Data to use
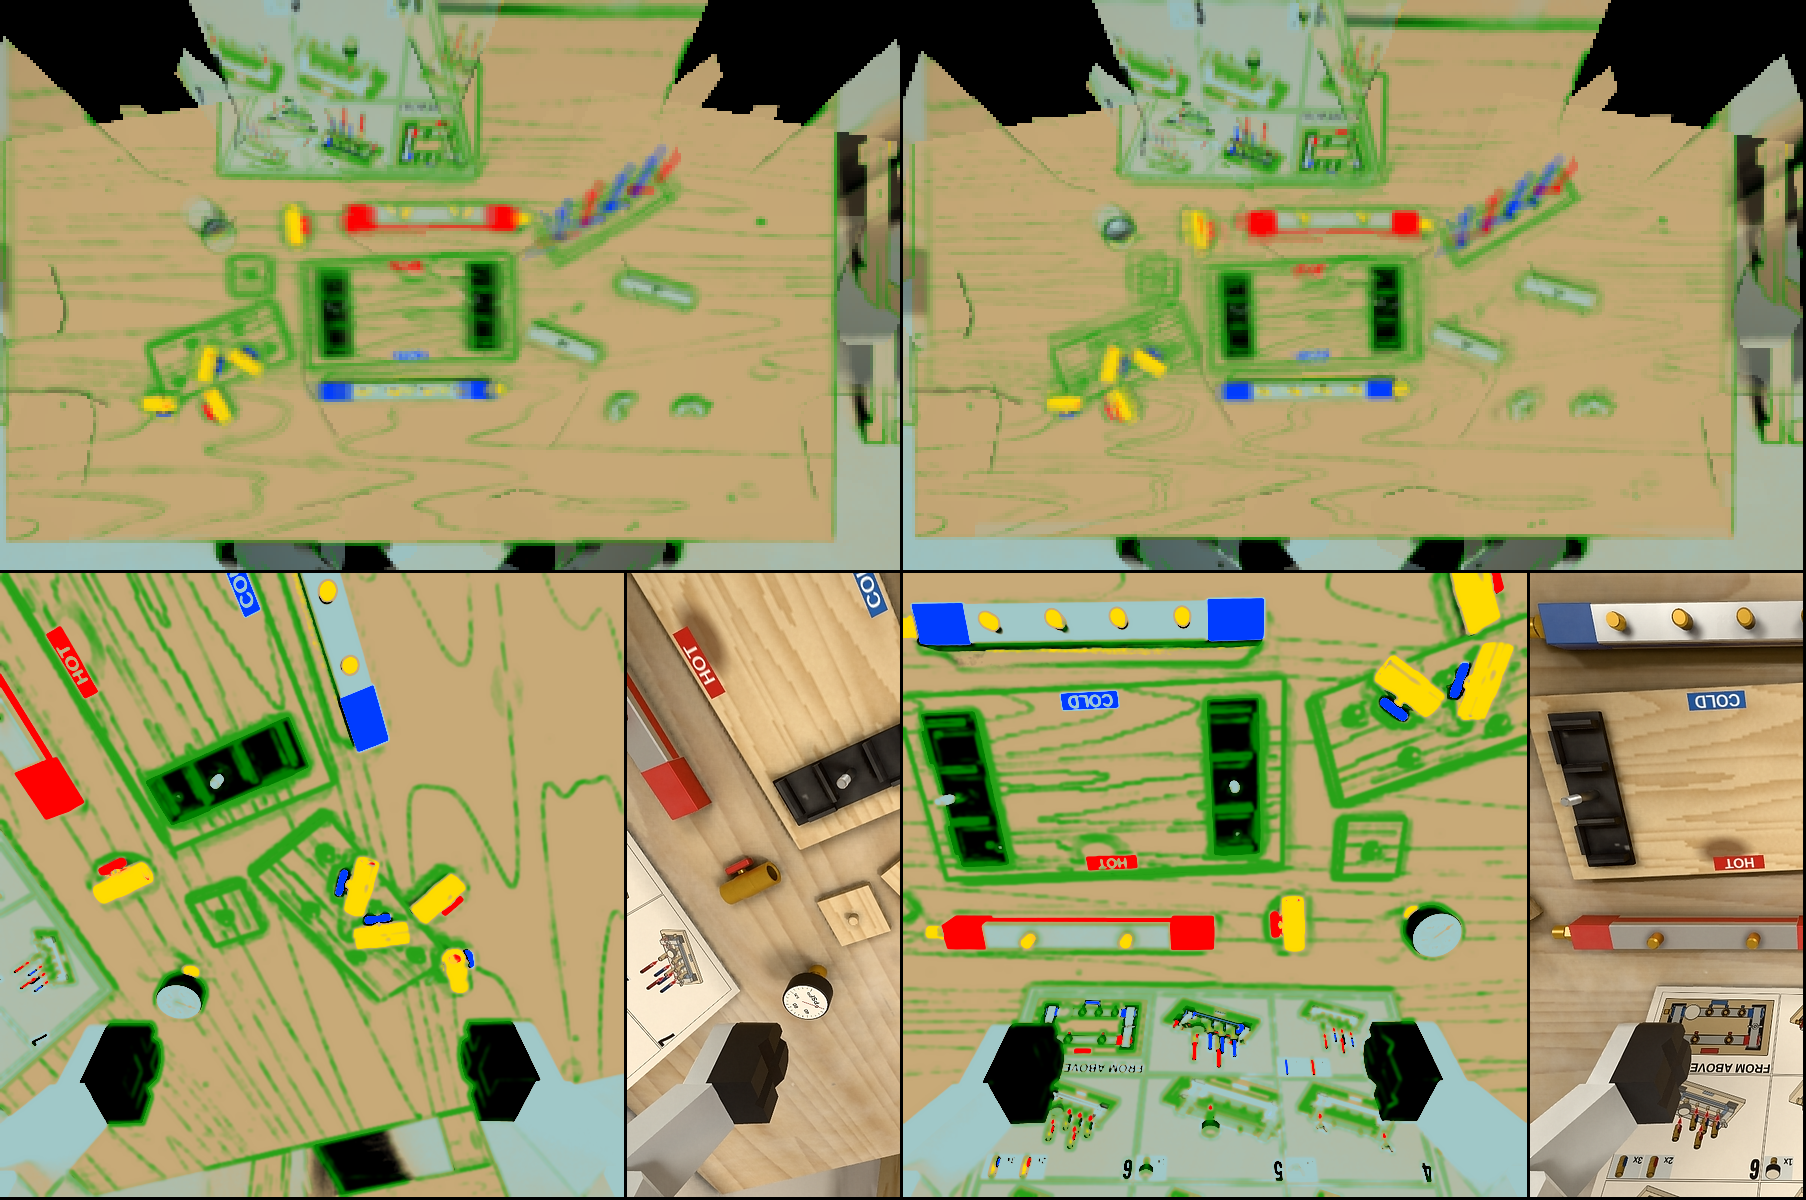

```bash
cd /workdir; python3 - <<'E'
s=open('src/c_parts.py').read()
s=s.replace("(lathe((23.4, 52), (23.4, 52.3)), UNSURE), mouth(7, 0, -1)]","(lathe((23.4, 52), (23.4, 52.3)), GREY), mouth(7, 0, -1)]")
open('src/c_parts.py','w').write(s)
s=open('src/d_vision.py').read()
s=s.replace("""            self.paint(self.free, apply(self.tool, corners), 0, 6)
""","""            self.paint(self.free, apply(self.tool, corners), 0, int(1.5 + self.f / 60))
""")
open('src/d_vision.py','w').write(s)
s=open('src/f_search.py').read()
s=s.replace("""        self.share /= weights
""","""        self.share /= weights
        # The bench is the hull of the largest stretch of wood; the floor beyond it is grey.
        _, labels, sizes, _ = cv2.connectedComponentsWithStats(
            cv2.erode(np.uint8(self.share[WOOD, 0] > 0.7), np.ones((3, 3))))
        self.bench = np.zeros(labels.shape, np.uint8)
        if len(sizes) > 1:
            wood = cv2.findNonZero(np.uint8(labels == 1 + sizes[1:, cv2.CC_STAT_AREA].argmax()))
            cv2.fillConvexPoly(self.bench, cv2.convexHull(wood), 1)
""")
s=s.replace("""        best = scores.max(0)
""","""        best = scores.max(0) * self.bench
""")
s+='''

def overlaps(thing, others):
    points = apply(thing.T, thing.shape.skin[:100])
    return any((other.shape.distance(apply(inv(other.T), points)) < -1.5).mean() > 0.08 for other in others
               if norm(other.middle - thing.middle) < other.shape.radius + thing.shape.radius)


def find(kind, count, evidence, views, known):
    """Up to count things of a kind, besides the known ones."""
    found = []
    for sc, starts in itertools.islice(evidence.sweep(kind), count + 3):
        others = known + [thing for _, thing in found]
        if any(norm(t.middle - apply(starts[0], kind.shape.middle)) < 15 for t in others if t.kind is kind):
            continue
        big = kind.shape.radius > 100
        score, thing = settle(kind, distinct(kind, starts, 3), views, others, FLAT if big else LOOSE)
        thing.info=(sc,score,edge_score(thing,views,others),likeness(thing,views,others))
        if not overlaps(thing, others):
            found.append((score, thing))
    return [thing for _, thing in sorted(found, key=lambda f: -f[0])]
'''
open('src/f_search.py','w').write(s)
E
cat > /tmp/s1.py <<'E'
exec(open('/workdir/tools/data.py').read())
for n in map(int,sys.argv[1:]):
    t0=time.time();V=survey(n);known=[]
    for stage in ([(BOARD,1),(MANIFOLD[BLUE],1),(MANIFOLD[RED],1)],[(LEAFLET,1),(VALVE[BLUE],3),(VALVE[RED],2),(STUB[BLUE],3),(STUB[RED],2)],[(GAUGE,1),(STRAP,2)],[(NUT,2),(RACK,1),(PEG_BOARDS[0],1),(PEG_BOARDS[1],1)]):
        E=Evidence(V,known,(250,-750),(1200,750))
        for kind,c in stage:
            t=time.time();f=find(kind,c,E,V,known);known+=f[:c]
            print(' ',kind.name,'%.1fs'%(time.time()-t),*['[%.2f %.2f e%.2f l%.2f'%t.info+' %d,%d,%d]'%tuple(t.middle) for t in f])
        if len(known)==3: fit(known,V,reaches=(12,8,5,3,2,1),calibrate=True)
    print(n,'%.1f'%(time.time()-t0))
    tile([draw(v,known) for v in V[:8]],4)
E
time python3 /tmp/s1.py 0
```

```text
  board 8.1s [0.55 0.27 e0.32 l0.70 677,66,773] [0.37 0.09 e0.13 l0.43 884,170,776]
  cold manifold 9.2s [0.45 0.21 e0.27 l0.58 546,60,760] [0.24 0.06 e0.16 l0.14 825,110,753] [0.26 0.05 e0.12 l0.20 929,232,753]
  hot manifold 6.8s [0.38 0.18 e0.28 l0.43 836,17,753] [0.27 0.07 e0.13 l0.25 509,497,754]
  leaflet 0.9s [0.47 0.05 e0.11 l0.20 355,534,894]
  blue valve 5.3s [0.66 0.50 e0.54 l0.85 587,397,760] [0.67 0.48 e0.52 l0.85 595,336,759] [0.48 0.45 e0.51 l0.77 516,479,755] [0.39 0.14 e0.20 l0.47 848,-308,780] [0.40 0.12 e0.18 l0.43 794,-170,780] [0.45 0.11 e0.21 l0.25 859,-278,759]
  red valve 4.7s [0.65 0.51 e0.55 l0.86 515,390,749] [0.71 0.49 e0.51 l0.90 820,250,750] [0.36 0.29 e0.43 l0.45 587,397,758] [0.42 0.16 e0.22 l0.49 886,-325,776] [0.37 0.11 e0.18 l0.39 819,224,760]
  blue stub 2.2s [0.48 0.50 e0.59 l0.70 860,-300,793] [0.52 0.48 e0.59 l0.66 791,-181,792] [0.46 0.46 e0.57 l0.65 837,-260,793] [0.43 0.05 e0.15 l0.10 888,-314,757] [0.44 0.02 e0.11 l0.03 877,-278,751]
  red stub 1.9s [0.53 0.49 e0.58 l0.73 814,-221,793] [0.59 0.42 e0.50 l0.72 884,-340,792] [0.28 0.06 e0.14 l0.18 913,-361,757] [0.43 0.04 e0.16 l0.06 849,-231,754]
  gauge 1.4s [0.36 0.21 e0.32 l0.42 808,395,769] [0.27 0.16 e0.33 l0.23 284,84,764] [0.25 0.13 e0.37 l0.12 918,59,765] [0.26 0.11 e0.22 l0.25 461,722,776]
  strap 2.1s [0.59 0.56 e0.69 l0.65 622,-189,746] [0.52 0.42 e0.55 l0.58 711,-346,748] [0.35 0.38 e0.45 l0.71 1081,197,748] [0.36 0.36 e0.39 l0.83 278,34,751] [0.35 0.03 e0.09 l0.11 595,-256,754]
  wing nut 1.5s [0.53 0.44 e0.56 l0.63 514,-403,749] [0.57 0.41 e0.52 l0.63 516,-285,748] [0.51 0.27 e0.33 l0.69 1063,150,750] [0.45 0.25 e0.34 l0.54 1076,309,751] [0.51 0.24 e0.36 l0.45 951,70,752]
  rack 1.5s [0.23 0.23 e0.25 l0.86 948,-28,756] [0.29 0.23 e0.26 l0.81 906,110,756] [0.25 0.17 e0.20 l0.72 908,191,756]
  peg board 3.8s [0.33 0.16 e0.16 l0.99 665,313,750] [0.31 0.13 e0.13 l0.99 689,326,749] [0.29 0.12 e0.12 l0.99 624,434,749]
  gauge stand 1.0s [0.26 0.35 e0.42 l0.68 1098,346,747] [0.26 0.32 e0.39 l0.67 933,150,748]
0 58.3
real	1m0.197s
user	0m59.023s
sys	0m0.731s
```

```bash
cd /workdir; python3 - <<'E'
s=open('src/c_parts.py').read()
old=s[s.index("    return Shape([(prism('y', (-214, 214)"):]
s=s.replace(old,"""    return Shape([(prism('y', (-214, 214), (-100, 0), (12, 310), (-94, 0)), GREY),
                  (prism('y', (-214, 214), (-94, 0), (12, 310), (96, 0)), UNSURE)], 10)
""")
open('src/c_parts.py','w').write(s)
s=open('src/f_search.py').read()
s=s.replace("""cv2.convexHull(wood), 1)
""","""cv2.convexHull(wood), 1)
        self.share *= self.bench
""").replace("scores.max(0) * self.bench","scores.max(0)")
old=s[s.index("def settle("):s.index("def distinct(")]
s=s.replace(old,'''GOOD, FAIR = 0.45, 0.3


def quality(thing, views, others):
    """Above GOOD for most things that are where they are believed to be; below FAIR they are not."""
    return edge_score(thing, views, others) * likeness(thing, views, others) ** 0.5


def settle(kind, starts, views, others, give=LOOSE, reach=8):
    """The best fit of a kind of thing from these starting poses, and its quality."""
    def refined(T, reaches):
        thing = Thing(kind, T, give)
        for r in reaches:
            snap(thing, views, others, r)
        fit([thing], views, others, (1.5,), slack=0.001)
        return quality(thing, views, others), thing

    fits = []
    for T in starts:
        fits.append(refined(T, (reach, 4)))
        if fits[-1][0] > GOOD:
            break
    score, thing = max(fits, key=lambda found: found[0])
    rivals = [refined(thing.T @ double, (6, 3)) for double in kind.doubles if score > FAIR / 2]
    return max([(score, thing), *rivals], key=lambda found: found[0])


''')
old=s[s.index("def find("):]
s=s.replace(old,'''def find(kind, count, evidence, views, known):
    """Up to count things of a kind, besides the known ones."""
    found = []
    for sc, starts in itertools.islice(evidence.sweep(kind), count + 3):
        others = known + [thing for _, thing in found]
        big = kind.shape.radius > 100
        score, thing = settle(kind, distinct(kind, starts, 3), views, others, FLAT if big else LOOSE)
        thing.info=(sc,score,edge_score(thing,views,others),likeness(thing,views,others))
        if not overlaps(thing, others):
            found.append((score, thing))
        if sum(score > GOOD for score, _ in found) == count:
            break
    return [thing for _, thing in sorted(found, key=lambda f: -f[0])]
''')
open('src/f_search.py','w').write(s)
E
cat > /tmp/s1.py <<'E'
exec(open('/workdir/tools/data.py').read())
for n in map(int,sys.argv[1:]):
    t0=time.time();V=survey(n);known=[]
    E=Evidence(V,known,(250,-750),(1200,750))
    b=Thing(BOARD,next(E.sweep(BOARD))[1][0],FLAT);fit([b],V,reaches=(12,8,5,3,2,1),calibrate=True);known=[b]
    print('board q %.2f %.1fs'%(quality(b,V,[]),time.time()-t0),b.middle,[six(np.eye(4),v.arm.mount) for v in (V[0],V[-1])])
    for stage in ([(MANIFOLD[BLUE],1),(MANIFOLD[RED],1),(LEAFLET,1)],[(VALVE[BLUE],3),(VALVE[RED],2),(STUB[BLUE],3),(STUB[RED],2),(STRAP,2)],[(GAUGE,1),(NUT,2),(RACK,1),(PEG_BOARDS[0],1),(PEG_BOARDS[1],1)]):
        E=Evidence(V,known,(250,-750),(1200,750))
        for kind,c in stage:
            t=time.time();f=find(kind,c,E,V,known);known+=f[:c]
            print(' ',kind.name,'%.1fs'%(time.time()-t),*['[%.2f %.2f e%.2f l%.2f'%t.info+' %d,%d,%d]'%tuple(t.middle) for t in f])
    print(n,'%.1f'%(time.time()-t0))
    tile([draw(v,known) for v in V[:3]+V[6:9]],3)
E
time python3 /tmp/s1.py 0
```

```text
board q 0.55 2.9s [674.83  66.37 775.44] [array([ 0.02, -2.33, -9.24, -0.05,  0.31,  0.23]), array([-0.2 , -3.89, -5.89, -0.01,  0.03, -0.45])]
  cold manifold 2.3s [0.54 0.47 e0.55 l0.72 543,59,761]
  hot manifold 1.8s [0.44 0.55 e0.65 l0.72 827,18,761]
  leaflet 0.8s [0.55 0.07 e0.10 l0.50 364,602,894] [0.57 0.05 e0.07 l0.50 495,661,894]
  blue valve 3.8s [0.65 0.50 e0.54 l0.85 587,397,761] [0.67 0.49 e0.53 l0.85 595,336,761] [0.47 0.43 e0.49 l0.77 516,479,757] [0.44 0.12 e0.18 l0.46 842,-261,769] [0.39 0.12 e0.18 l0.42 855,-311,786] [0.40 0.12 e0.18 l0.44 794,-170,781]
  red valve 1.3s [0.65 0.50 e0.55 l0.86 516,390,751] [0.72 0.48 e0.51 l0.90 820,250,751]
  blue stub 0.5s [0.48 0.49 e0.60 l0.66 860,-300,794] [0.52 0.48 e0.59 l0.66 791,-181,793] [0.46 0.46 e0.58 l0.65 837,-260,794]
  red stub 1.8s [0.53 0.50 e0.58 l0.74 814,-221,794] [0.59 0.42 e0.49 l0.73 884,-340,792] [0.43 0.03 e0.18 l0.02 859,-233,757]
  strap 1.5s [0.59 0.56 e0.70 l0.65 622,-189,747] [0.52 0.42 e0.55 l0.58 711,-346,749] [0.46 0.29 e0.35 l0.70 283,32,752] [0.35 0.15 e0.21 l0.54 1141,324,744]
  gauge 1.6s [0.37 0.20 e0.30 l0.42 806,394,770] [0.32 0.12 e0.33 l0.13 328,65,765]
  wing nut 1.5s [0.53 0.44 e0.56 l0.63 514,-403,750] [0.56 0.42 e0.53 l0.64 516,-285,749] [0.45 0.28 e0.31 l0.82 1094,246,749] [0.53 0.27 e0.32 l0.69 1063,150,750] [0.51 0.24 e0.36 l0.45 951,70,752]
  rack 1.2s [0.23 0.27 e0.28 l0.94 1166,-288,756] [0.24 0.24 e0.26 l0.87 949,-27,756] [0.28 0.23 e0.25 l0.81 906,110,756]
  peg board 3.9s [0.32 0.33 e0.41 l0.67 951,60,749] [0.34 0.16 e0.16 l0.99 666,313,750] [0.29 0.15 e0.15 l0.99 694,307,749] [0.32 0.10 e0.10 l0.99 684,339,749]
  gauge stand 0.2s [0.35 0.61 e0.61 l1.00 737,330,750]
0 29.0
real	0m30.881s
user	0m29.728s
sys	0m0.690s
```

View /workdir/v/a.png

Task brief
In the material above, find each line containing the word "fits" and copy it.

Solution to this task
    fits = []
        fits.append(refined(T, (reach, 4)))
        if fits[-1][0] > GOOD:
    score, thing = max(fits, key=lambda found: found[0])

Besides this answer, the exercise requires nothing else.